Augmenting healthy brain magnetic resonance images using generative adversarial networks.

Abstract

Machine learning applications in the medical sector face a lack of medical data due to privacy issues. For instance, brain tumor image-based classification suffers from the lack of brain images. The lack of such images produces some classification problems, i.e., class imbalance issues which can cause a bias toward one class over the others. This study aims to solve the imbalance problem of the "no tumor" class in the publicly available brain magnetic resonance imaging (MRI) dataset. Generative adversarial network (GAN)-based augmentation techniques were used to solve the imbalance classification problem. Specifically, deep convolutional GAN (DCGAN) and single GAN (SinGAN). Moreover, the traditional-based augmentation techniques were implemented using the rotation method. Thus, several VGG16 classification experiments were conducted, including (i) the original dataset, (ii) the DCGAN-based dataset, (iii) the SinGAN-based dataset, (iv) a combination of the DCGAN and SinGAN dataset, and (v) the rotation-based dataset.
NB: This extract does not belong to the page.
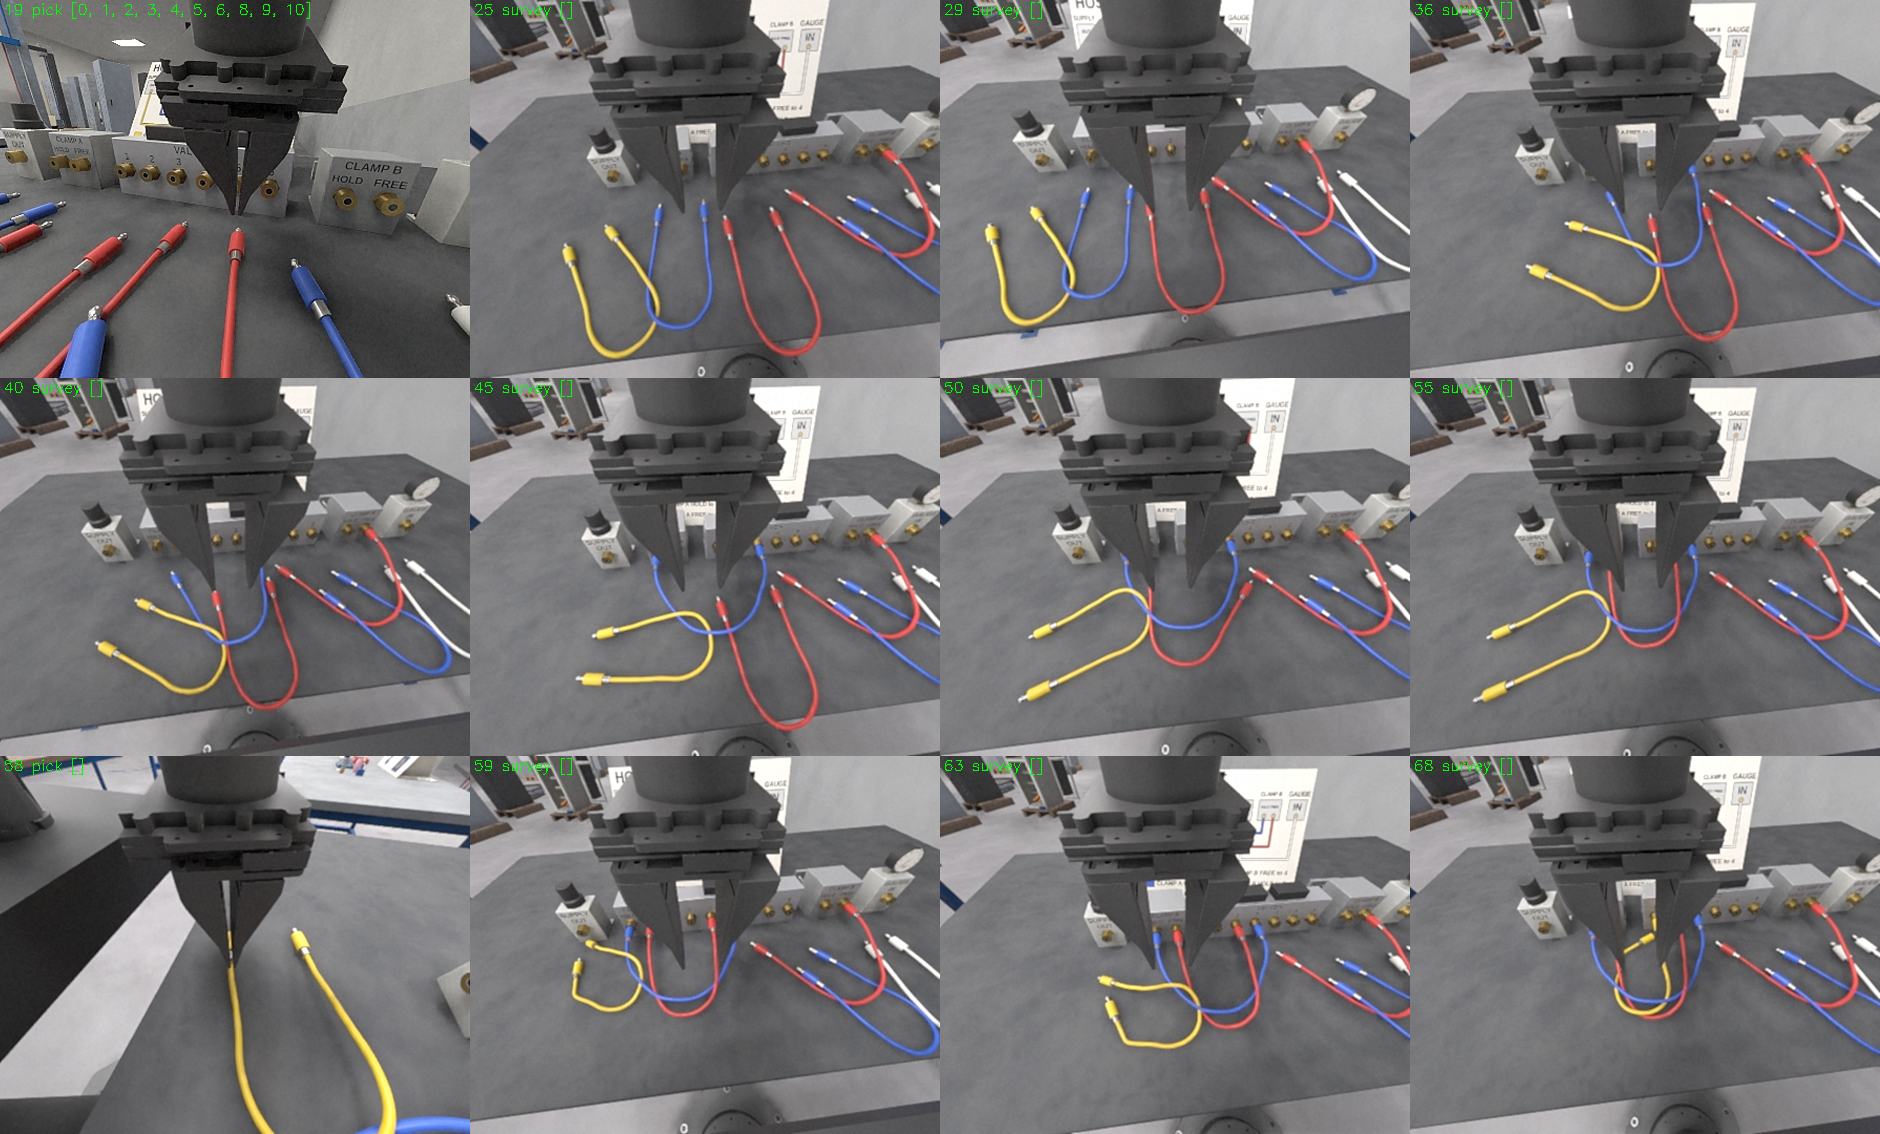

However, the results show that the original dataset achieved the highest accuracy, 73%. Additionally, SinGAN outperformed DCGAN by a significant margin of 4%. In contrast, experimenting with the non-augmented original dataset resulted in the highest classification loss value, which explains the effect of the imbalance issue. These results provide a general view of the effect of different image augmentation techniques on enlarging the healthy brain dataset.